In June 2011, the FASB issued ASU No. 2011-05, Presentation of Comprehensive Income, to amend FASB ASC Topic 220, Comprehensive Income. The amendments in this update eliminate the option to present components of other comprehensive income as part of the statement of changes in stockholders’ equity and will require them to be presented either in a single continuous statement of comprehensive income or in two separate but consecutive statements. The single statement format would include the traditional income statement and the components and total other comprehensive income as well as total comprehensive income. In the two statement approach, the first statement would be the traditional income statement which would immediately be followed by a separate statement which includes the components of other comprehensive income, total other comprehensive income and total comprehensive income. The amendments in this update were effective for the first interim or annual period beginning after December 15, 2011. Adoption of this update did not have a material impact on the Company’s financial position or results of operations.

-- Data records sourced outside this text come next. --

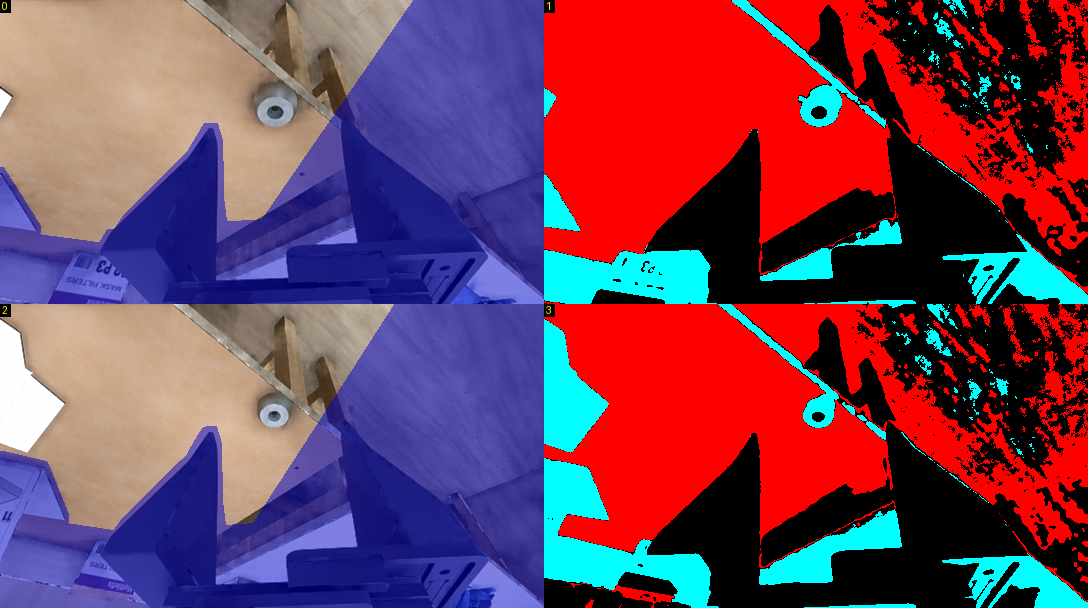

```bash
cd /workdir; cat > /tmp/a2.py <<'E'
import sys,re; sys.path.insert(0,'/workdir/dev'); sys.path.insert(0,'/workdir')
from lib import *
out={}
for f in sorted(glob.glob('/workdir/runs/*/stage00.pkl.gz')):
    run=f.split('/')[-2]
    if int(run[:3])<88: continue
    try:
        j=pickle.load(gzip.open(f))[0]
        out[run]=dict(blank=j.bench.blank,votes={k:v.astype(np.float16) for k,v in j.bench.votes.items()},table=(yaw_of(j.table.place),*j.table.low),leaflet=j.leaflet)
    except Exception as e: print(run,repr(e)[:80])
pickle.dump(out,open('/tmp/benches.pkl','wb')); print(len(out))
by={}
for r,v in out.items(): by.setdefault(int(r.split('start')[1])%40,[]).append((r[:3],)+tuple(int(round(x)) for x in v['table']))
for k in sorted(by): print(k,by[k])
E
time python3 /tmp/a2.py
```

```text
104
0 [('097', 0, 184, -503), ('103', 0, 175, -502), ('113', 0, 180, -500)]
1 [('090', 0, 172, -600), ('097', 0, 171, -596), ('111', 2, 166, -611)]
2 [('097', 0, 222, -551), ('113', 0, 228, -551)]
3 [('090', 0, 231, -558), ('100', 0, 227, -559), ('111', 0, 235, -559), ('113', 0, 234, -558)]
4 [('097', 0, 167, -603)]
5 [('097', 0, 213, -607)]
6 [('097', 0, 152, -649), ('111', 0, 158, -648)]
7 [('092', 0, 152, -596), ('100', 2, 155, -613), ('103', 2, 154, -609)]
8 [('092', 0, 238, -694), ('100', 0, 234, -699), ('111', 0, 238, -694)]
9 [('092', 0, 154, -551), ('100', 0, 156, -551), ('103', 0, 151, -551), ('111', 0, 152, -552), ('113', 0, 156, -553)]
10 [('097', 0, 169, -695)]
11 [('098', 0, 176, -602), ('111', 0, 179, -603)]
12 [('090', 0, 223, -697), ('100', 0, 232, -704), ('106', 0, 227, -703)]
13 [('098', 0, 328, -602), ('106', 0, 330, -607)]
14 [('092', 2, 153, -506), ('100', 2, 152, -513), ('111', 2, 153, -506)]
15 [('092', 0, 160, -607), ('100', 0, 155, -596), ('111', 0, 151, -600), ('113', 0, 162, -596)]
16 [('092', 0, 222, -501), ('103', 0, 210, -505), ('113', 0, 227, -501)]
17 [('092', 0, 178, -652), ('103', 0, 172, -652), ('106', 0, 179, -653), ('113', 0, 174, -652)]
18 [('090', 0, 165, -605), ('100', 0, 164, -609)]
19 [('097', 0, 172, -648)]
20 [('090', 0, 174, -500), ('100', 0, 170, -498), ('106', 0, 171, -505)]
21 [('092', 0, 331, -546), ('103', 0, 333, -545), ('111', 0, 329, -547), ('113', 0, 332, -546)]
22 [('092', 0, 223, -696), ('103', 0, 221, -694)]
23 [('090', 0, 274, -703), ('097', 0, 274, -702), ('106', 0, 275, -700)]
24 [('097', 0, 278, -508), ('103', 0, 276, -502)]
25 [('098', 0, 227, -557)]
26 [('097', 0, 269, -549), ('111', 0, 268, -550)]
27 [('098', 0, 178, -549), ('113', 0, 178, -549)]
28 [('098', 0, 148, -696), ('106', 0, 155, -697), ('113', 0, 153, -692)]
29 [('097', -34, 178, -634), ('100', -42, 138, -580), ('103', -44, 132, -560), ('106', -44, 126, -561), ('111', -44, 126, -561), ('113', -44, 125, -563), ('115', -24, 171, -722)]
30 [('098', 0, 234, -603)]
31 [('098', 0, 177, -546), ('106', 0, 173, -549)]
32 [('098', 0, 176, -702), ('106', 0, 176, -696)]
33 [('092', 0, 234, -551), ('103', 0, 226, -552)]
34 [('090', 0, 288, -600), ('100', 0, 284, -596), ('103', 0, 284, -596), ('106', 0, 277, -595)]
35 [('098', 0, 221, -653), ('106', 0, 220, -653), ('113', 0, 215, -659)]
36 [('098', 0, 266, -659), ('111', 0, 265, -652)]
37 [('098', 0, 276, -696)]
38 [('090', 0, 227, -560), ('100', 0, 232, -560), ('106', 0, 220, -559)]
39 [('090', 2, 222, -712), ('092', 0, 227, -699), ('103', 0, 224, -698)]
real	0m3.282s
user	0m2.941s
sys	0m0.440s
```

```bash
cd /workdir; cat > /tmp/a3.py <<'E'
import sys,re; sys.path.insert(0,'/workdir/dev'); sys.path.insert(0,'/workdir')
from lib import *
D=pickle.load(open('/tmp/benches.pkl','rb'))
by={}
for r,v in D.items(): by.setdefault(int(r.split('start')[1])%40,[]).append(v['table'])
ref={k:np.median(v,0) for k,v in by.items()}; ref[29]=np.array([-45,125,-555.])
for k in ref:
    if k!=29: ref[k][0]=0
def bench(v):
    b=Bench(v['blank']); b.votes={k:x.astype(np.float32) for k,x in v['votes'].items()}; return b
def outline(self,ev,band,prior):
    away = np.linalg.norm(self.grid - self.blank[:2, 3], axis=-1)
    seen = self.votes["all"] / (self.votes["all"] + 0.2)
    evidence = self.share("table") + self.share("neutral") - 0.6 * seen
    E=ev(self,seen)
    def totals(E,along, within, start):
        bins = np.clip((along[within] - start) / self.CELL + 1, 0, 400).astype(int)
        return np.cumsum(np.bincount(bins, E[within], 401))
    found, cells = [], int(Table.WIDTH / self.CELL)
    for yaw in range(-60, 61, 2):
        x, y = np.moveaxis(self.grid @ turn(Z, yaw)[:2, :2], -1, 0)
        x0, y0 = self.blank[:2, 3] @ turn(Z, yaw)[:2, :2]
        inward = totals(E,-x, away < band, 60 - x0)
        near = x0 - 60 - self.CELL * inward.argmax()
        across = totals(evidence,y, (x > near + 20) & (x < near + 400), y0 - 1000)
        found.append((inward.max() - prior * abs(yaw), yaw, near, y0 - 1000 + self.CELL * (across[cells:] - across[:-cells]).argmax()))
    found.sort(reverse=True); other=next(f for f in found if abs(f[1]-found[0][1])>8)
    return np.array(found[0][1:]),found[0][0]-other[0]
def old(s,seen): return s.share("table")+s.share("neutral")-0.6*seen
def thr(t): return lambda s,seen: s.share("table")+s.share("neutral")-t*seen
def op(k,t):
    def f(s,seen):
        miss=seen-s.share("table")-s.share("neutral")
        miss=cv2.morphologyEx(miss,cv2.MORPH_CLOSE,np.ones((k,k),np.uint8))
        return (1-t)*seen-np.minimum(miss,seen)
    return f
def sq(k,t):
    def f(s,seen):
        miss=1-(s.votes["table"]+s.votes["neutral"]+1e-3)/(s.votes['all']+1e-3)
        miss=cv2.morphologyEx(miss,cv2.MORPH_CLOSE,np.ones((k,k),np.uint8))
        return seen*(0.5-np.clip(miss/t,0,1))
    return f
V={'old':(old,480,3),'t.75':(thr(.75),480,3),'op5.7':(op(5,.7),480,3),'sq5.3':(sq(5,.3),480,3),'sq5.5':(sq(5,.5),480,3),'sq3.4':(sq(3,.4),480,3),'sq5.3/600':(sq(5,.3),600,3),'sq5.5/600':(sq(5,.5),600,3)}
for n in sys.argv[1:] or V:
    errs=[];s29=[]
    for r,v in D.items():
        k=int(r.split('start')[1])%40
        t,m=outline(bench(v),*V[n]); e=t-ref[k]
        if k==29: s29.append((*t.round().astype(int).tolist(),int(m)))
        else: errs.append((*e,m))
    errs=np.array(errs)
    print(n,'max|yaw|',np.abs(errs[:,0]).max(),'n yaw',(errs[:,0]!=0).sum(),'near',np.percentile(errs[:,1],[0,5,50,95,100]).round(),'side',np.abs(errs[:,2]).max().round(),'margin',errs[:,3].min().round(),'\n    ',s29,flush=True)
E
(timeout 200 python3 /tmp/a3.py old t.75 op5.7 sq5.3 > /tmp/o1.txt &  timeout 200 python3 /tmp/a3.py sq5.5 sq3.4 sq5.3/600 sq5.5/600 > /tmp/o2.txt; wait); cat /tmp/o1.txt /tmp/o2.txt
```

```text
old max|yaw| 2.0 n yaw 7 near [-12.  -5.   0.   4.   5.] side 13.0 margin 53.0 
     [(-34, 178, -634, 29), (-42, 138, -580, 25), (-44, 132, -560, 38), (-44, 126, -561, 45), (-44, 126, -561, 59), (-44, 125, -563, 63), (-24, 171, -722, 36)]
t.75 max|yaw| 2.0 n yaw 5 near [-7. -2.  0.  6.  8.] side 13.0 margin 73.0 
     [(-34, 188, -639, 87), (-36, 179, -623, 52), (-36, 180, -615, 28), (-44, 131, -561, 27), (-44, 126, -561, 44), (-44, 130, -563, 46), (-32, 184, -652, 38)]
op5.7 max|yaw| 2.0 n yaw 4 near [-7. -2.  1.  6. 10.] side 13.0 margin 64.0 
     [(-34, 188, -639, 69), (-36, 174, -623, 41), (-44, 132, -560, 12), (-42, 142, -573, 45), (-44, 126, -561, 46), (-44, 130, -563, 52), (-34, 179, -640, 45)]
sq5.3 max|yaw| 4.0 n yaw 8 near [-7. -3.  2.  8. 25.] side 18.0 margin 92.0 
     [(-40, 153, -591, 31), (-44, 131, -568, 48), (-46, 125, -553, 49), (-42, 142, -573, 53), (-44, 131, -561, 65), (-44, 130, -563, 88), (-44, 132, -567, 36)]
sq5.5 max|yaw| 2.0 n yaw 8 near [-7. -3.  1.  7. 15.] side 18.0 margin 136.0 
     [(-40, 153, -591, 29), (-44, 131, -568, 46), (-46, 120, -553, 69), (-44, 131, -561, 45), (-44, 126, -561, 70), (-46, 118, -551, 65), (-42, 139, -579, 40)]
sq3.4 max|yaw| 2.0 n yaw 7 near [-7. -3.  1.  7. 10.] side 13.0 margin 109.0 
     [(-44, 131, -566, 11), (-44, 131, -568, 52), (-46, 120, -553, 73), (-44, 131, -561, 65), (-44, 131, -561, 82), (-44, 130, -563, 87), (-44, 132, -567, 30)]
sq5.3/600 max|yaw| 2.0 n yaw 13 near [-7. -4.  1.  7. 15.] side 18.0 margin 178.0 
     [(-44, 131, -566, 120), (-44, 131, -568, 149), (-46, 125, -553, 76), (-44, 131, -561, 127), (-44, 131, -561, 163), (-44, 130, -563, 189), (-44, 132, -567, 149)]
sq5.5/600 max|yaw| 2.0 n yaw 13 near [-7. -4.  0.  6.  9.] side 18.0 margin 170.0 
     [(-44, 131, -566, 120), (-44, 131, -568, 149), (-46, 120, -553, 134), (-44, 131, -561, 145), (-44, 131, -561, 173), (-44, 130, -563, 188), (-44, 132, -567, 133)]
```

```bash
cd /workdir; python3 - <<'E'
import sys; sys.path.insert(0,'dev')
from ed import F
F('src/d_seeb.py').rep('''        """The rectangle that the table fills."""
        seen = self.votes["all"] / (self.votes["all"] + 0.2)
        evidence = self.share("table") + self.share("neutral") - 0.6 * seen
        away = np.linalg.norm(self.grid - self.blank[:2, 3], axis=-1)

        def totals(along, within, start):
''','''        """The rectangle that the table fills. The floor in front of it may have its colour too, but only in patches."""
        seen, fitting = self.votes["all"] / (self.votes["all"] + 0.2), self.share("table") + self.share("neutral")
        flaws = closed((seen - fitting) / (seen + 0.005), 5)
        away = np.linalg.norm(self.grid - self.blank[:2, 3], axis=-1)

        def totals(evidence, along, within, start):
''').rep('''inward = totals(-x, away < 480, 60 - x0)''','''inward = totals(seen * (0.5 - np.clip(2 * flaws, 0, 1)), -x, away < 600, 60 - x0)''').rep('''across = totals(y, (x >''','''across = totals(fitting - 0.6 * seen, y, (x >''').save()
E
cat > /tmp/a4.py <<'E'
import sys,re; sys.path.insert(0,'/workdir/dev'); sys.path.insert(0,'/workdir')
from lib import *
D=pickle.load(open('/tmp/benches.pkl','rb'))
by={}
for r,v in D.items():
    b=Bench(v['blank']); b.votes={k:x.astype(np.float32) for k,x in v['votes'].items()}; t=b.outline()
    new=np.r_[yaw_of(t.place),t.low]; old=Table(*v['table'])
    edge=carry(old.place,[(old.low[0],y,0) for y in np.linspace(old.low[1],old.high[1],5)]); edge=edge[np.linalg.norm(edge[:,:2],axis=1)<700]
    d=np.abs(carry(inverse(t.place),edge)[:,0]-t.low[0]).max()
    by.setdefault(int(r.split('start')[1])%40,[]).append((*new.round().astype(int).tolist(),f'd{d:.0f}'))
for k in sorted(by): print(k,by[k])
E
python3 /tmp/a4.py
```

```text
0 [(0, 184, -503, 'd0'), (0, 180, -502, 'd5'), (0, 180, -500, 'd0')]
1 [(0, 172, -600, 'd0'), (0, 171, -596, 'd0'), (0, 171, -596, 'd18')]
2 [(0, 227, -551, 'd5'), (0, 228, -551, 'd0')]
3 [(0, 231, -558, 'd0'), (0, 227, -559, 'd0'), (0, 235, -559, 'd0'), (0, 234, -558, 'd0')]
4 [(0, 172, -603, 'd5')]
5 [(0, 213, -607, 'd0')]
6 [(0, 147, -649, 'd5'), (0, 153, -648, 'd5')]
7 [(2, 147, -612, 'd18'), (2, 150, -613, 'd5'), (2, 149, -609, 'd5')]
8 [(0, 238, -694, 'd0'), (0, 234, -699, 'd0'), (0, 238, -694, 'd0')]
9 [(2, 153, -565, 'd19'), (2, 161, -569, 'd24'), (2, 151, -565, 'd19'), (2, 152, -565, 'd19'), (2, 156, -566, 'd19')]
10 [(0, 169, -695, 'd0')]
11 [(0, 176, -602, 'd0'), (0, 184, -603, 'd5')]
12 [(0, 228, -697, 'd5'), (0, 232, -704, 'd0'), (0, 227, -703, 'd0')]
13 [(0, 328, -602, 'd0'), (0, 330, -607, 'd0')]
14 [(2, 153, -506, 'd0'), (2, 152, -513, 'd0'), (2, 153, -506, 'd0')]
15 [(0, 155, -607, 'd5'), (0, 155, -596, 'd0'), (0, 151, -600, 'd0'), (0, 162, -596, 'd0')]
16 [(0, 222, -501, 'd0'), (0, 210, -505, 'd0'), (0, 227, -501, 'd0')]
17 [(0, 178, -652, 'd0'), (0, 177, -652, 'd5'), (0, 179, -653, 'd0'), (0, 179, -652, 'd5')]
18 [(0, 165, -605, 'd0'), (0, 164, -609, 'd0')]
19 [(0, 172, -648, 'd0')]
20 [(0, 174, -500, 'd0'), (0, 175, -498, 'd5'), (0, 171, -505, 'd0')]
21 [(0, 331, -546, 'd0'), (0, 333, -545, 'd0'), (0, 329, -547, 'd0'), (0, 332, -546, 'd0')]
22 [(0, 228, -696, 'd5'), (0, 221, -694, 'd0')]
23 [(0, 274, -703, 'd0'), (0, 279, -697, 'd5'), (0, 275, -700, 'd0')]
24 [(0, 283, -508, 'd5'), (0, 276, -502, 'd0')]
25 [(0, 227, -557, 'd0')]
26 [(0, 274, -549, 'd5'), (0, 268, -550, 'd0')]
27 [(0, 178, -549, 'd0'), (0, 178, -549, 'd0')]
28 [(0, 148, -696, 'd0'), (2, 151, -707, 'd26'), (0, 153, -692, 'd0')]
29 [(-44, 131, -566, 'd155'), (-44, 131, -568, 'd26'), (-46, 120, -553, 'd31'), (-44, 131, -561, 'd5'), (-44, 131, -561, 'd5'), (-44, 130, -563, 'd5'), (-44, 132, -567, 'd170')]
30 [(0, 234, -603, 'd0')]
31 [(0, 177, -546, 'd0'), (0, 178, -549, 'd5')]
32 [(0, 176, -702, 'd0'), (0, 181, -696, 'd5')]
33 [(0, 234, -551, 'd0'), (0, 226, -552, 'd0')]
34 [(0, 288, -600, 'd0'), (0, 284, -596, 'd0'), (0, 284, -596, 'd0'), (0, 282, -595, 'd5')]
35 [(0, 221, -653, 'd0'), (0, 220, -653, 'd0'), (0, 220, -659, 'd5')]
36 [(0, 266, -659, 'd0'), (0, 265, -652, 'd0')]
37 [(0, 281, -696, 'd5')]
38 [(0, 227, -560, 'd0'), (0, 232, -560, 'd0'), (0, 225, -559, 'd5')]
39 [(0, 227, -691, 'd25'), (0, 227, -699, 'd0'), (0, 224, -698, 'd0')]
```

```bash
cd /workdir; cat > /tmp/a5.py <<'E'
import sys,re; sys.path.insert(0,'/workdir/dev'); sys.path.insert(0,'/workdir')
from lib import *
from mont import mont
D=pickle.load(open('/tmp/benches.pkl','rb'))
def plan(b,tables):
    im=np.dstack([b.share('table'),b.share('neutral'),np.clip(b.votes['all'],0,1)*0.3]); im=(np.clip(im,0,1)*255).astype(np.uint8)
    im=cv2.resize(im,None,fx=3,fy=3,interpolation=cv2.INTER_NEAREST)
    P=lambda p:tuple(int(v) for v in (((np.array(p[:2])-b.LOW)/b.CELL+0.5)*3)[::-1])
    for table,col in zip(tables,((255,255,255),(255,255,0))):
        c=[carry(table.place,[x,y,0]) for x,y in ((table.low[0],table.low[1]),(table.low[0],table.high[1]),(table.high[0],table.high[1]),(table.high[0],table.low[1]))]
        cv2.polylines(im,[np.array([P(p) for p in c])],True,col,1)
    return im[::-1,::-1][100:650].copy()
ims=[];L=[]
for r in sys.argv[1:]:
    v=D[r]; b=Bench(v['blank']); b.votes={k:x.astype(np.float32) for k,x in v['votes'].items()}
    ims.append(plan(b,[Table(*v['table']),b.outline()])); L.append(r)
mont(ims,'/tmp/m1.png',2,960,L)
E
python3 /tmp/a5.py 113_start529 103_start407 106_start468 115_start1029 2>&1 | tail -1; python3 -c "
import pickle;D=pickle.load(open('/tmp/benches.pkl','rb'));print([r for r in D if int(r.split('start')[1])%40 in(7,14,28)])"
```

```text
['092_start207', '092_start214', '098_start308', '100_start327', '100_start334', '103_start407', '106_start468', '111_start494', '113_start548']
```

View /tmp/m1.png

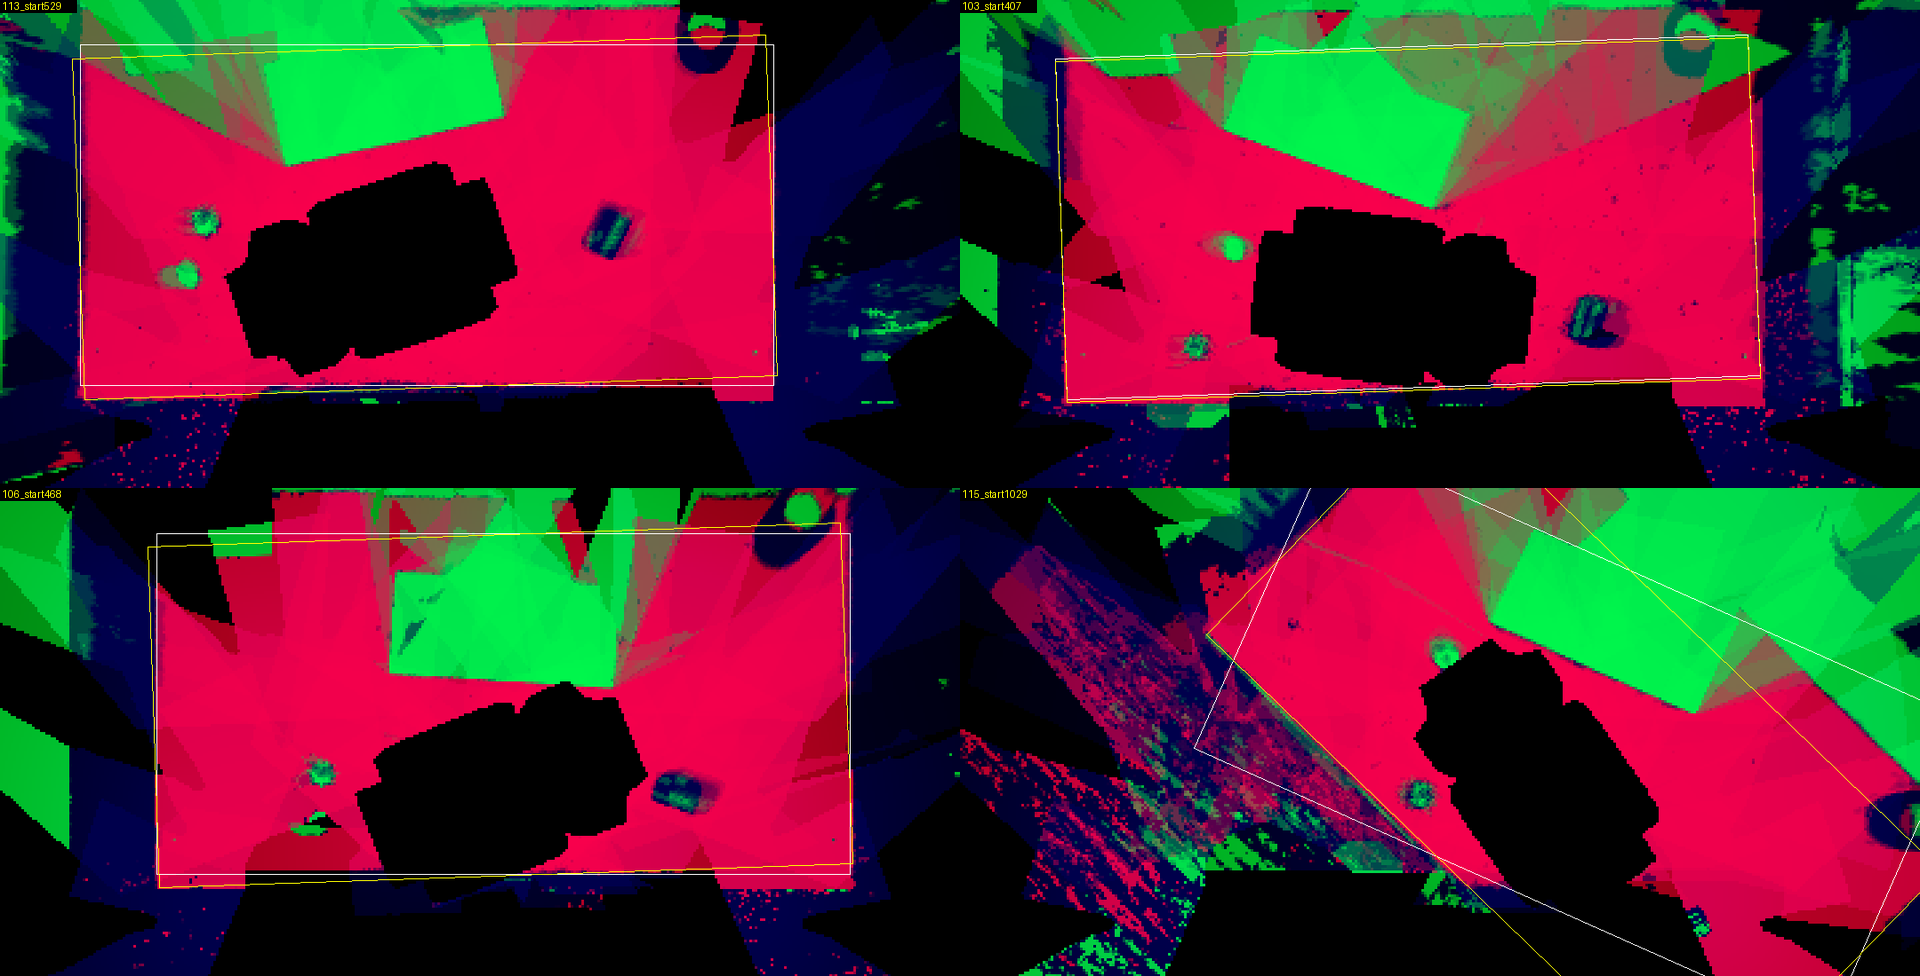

In May 2011, the FASB issued ASU 2011-04, Amendments to Achieve Common Fair Value Measurement and Disclosure Requirements in U.S. GAAP and IFRSs, to amend ASC Topic 820, Fair Value Measurement. The amendments in this update result in common fair value measurement and disclosure requirements in GAAP and IFRS. Some of the amendments clarify the application of existing fair value measurement requirements and others change a particular principle or requirement for measuring fair value or for disclosing information about fair value measurements. Many of the previous fair value requirements are not changed by this standard. The amendments in this update were effective during interim and annual periods beginning after December 15, 2011. Adoption of this update did not have a material impact on the Company’s financial position or results of operations.